What Young Children Need to Learn
About Numbers-Differences in learning style and response to error correction
in pre-kindergarten and kindergarten students using adaptive iPad based
William M. Jenkins and Logan De Ley
Scientific Learning Corporation
While children have a general number sense, some things that are obvious to adults are not so obvious to children. For example, to adults, it is obvious that you should give more objects to someone who asks for six than to someone who asks for four. Many preschoolers, however, do not find this obvious at all – even preschoolers who can count from one to ten flawlessly (Le Corre & Carey, 2007; 2008). Likewise, adults see it as obvious that seven must be larger than five, because seven comes after five when counting from one to ten. Yet many children who can count from one to ten have no idea which of any two numbers in that range is larger (Okamoto & Case, 1996; Ramani & Siegler, 2008).
To overcome these limitations on their number knowledge, children must learn to connect groups of objects or events to symbolically expressed numbers. For instance, a child must learn to connect 12 dots with the spoken number name “twelve” and to connect seven tolls of a bell with the written numeral “7.” Making these connections is one of the most important mathematical competencies children are asked to acquire during the preschool and early elementary school years. One of the most common learning tasks given young children is to determine the number of objects in a set, either by visual recognition (subitizing) or by counting (Gelman & Gallistel, 1978; Trick & Pylyshyn, 2003). Other important challenges during the early school years include acquiring skills relevant to cardinality, such as recognizing and generating the number symbols that accompany sets of a particular size, and skills relevant to ordinality, such as identifying the larger of two numbers.
Beyond learning number names and counting routines, research has shown that verbal representations of numbers are linked to spatial representations, and that this linkage plays an important role in numerical understanding (Ansari, 2008; Hubbard, Piazza, Pinel, & Dehaene, 2005; Siegler & Ramani, 2009). At the neural level, a circuit connecting the prefrontal cortex and an area in the parietal lobe known as the horizontal intraparietal sulcus (HIPS) area has been found to be crucial for these linked representations (Nieder & Dehaene, 2009; Dehaene, Molko, Cohen, & Wilson, 2004; Hubbard & McCandliss, 2011). At the behavioral level, how precisely the verbal and spatial representations of number are linked is related to both preschool and elementary school children‘s arithmetic skills, and to elementary school children‘s overall math achievement test scores (Booth & Siegler, 2006; 2008; Geary, Hoard, Byrd-Craven, Nugent, & Numtee, 2007).

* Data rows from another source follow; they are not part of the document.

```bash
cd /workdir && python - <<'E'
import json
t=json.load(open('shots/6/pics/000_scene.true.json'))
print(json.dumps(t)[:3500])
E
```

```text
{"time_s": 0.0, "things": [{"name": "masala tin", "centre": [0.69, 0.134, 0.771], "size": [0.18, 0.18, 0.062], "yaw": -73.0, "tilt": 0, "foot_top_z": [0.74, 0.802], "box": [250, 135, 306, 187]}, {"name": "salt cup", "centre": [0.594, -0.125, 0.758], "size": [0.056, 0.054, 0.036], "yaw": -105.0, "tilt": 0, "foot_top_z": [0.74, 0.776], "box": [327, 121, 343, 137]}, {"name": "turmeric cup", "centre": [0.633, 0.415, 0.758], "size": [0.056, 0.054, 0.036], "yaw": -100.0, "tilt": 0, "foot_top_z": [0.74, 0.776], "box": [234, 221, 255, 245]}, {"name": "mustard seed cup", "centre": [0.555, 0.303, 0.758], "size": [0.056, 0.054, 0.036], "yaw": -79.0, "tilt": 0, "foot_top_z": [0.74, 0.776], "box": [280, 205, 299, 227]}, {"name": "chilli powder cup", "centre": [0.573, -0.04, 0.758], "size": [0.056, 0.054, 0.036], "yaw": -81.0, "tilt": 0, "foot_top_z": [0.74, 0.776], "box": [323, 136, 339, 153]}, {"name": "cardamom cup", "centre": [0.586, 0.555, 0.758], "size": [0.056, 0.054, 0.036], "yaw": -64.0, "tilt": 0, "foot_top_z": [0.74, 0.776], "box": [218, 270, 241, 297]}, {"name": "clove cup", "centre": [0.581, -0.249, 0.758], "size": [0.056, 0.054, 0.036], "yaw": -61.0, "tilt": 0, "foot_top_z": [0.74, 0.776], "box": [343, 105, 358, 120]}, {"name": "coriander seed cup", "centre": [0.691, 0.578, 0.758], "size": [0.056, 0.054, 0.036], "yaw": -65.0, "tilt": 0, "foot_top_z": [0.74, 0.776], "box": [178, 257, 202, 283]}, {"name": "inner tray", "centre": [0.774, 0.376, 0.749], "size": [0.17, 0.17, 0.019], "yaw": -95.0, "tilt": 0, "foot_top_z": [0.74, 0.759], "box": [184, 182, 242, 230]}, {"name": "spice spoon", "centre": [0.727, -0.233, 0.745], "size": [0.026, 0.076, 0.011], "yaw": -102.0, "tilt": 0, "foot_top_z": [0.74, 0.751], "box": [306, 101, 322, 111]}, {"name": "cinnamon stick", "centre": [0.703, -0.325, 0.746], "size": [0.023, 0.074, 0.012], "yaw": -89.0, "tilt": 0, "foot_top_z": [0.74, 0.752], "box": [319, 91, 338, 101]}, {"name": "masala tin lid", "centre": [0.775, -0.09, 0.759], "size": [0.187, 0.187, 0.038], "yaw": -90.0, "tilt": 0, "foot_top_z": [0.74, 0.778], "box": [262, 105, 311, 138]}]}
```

We developed an adaptive iPad-based game for preschool children that works on basic numeracy skills in conjunction with working memory skills. The game begins with simple counting of sets of objects and matching sets to numerals. At first, the learner is presented with a set of objects arranged like the dots on a domino, and asked to select the matching numeral (numbers 1-6). Next, the learner is presented with several sets of
objects arranged in a 10-frame, and asked to select the correct set associated with a given numeral (numbers 3-10). In the next higher levels of the game, the learner is presented with an array of numerals and sets. The sets are represented as spots on a ladybug (numbers 1-6, domino pattern) or on a caterpillar (numbers 1-10, 10-frame pattern). The learners is asked to match all the numerals to the appropriate sets when both numerals and sets are visible until matched. In the highest levels of the game the bugs and numerals are hidden under leaves and can only be exposed one at a time. In this condition accurate matching of numerals to number counts requires working memory recall of the visual-spatial locations of the matching items, as well as counting and numeral identification.
At two public schools, 65 students (48 pre-kindergarten students and 17 kindergarten students) worked with our iPad-based number game for an average of 15 days, spending roughly 10 minutes each day on the number game. For pre-kindergarten students the average total number of trials was 805, while for kindergarten students the average number of trials was 1484. Feedback was provided on each error in the form of both verbal and visual information indicating when an error was made. In some cases, the student was given a second try with additional verbal supports.
Major performance differences were seen between pre-kindergarten students and kindergarten students, with a much larger percentage of the kindergarten students advancing to higher completion levels. Data was collected for each learning trial, and our analysis of the data suggests that providing additional supports immediately after the first error may not be the best strategy to support learning in younger students. Other differences were seen among those students (17 pre-kindergarten students and 14 kindergarten students) who were able to master the game. On average, the pre-kindergarten students required 738 learning trials to pass the highest stage, whereas the kindergarten students required only 563 learning trials.